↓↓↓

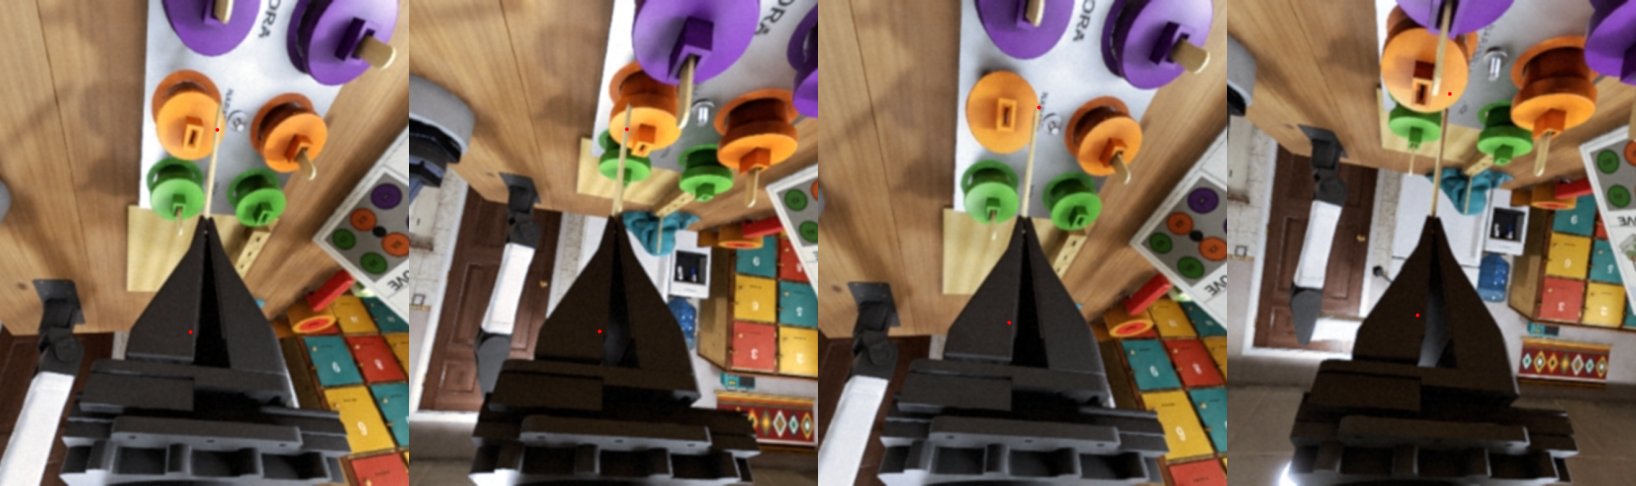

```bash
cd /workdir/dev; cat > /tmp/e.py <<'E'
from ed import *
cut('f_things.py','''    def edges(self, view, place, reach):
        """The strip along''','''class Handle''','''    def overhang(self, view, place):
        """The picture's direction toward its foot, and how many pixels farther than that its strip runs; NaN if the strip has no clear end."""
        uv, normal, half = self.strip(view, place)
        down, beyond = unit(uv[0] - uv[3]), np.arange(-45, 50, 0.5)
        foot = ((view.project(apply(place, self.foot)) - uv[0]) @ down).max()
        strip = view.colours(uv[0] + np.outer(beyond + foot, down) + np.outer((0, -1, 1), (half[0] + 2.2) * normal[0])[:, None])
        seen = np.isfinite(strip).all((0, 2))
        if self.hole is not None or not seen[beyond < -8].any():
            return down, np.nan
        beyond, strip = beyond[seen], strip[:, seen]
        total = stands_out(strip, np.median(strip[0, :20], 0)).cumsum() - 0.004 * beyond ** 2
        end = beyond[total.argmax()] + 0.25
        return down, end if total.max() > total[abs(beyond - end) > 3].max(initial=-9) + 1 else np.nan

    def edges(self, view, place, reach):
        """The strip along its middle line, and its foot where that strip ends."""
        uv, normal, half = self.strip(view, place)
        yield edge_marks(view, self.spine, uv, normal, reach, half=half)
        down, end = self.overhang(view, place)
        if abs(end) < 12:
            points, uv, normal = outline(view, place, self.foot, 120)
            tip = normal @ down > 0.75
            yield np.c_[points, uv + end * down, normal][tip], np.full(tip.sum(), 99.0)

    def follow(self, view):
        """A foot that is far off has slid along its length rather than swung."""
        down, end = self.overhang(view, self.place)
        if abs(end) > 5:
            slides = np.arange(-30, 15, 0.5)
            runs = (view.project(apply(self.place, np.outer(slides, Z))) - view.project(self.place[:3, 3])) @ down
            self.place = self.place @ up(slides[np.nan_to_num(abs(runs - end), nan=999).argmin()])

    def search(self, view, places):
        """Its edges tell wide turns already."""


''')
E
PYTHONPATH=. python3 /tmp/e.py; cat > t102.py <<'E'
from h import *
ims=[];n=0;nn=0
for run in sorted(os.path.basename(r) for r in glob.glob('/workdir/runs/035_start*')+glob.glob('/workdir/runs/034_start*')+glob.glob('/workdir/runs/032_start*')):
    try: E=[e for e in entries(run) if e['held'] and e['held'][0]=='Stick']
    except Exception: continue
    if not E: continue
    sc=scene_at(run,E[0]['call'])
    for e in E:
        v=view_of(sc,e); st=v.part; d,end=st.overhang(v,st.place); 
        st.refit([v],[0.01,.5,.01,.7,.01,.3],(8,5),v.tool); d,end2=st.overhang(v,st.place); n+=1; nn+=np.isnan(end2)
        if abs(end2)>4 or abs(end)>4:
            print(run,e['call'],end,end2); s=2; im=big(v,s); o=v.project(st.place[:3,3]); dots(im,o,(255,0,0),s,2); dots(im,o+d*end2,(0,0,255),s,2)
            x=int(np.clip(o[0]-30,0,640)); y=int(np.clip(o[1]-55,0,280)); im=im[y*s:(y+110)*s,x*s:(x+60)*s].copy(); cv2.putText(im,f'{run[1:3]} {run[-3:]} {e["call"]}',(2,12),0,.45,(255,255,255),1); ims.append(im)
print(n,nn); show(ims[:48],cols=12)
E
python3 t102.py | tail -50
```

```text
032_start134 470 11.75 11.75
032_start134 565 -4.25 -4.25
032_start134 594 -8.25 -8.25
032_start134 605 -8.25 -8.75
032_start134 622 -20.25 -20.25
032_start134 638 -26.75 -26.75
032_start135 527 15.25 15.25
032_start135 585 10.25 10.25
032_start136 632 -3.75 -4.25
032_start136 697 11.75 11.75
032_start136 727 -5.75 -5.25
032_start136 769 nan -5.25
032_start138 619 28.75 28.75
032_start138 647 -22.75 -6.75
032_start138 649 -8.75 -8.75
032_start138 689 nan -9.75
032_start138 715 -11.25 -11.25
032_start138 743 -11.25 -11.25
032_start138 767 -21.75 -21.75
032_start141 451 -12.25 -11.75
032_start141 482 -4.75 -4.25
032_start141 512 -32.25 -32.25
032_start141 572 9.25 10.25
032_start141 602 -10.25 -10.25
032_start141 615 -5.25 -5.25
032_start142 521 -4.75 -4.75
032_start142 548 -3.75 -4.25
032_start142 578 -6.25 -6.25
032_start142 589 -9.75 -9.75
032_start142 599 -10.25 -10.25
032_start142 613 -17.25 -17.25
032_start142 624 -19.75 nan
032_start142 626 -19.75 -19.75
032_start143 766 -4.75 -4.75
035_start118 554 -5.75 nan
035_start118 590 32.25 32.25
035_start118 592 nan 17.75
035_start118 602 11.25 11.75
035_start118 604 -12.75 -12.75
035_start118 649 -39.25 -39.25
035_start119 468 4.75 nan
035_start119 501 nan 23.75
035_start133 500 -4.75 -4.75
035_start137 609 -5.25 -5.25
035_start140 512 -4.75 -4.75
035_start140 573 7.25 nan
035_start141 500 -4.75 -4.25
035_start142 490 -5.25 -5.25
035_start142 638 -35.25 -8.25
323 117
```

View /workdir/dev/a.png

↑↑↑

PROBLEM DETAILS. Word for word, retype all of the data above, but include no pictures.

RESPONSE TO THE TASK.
```bash
cd /workdir/dev; cat > /tmp/e.py <<'E'
from ed import *
cut('f_things.py','''    def edges(self, view, place, reach):
        """The strip along''','''class Handle''','''    def overhang(self, view, place):
        """The picture's direction toward its foot, and how many pixels farther than that its strip runs; NaN if the strip has no clear end."""
        uv, normal, half = self.strip(view, place)
        down, beyond = unit(uv[0] - uv[3]), np.arange(-45, 50, 0.5)
        foot = ((view.project(apply(place, self.foot)) - uv[0]) @ down).max()
        strip = view.colours(uv[0] + np.outer(beyond + foot, down) + np.outer((0, -1, 1), (half[0] + 2.2) * normal[0])[:, None])
        seen = np.isfinite(strip).all((0, 2))
        if self.hole is not None or not seen[beyond < -8].any():
            return down, np.nan
        beyond, strip = beyond[seen], strip[:, seen]
        total = stands_out(strip, np.median(strip[0, :20], 0)).cumsum() - 0.004 * beyond ** 2
        end = beyond[total.argmax()] + 0.25
        return down, end if total.max() > total[abs(beyond - end) > 3].max(initial=-9) + 1 else np.nan

    def edges(self, view, place, reach):
        """The strip along its middle line, and its foot where that strip ends."""
        uv, normal, half = self.strip(view, place)
        yield edge_marks(view, self.spine, uv, normal, reach, half=half)
        down, end = self.overhang(view, place)
        if abs(end) < 12:
            points, uv, normal = outline(view, place, self.foot, 120)
            tip = normal @ down > 0.75
            yield np.c_[points, uv + end * down, normal][tip], np.full(tip.sum(), 99.0)

    def follow(self, view):
        """A foot that is far off has slid along its length rather than swung."""
        down, end = self.overhang(view, self.place)
        if abs(end) > 5:
            slides = np.arange(-30, 15, 0.5)
            runs = (view.project(apply(self.place, np.outer(slides, Z))) - view.project(self.place[:3, 3])) @ down
            self.place = self.place @ up(slides[np.nan_to_num(abs(runs - end), nan=999).argmin()])

    def search(self, view, places):
        """Its edges tell wide turns already."""


''')
E
PYTHONPATH=. python3 /tmp/e.py; cat > t102.py <<'E'
from h import *
ims=[];n=0;nn=0
for run in sorted(os.path.basename(r) for r in glob.glob('/workdir/runs/035_start*')+glob.glob('/workdir/runs/034_start*')+glob.glob('/workdir/runs/032_start*')):
    try: E=[e for e in entries(run) if e['held'] and e['held'][0]=='Stick']
    except Exception: continue
    if not E: continue
    sc=scene_at(run,E[0]['call'])
    for e in E:
        v=view_of(sc,e); st=v.part; d,end=st.overhang(v,st.place); 
        st.refit([v],[0.01,.5,.01,.7,.01,.3],(8,5),v.tool); d,end2=st.overhang(v,st.place); n+=1; nn+=np.isnan(end2)
        if abs(end2)>4 or abs(end)>4:
            print(run,e['call'],end,end2); s=2; im=big(v,s); o=v.project(st.place[:3,3]); dots(im,o,(255,0,0),s,2); dots(im,o+d*end2,(0,0,255),s,2)
            x=int(np.clip(o[0]-30,0,640)); y=int(np.clip(o[1]-55,0,280)); im=im[y*s:(y+110)*s,x*s:(x+60)*s].copy(); cv2.putText(im,f'{run[1:3]} {run[-3:]} {e["call"]}',(2,12),0,.45,(255,255,255),1); ims.append(im)
print(n,nn); show(ims[:48],cols=12)
E
python3 t102.py | tail -50
```

```text
032_start134 470 11.75 11.75
032_start134 565 -4.25 -4.25
032_start134 594 -8.25 -8.25
032_start134 605 -8.25 -8.75
032_start134 622 -20.25 -20.25
032_start134 638 -26.75 -26.75
032_start135 527 15.25 15.25
032_start135 585 10.25 10.25
032_start136 632 -3.75 -4.25
032_start136 697 11.75 11.75
032_start136 727 -5.75 -5.25
032_start136 769 nan -5.25
032_start138 619 28.75 28.75
032_start138 647 -22.75 -6.75
032_start138 649 -8.75 -8.75
032_start138 689 nan -9.75
032_start138 715 -11.25 -11.25
032_start138 743 -11.25 -11.25
032_start138 767 -21.75 -21.75
032_start141 451 -12.25 -11.75
032_start141 482 -4.75 -4.25
032_start141 512 -32.25 -32.25
032_start141 572 9.25 10.25
032_start141 602 -10.25 -10.25
032_start141 615 -5.25 -5.25
032_start142 521 -4.75 -4.75
032_start142 548 -3.75 -4.25
032_start142 578 -6.25 -6.25
032_start142 589 -9.75 -9.75
032_start142 599 -10.25 -10.25
032_start142 613 -17.25 -17.25
032_start142 624 -19.75 nan
032_start142 626 -19.75 -19.75
032_start143 766 -4.75 -4.75
035_start118 554 -5.75 nan
035_start118 590 32.25 32.25
035_start118 592 nan 17.75
035_start118 602 11.25 11.75
035_start118 604 -12.75 -12.75
035_start118 649 -39.25 -39.25
035_start119 468 4.75 nan
035_start119 501 nan 23.75
035_start133 500 -4.75 -4.75
035_start137 609 -5.25 -5.25
035_start140 512 -4.75 -4.75
035_start140 573 7.25 nan
035_start141 500 -4.75 -4.25
035_start142 490 -5.25 -5.25
035_start142 638 -35.25 -8.25
323 117
```

View /workdir/dev/a.png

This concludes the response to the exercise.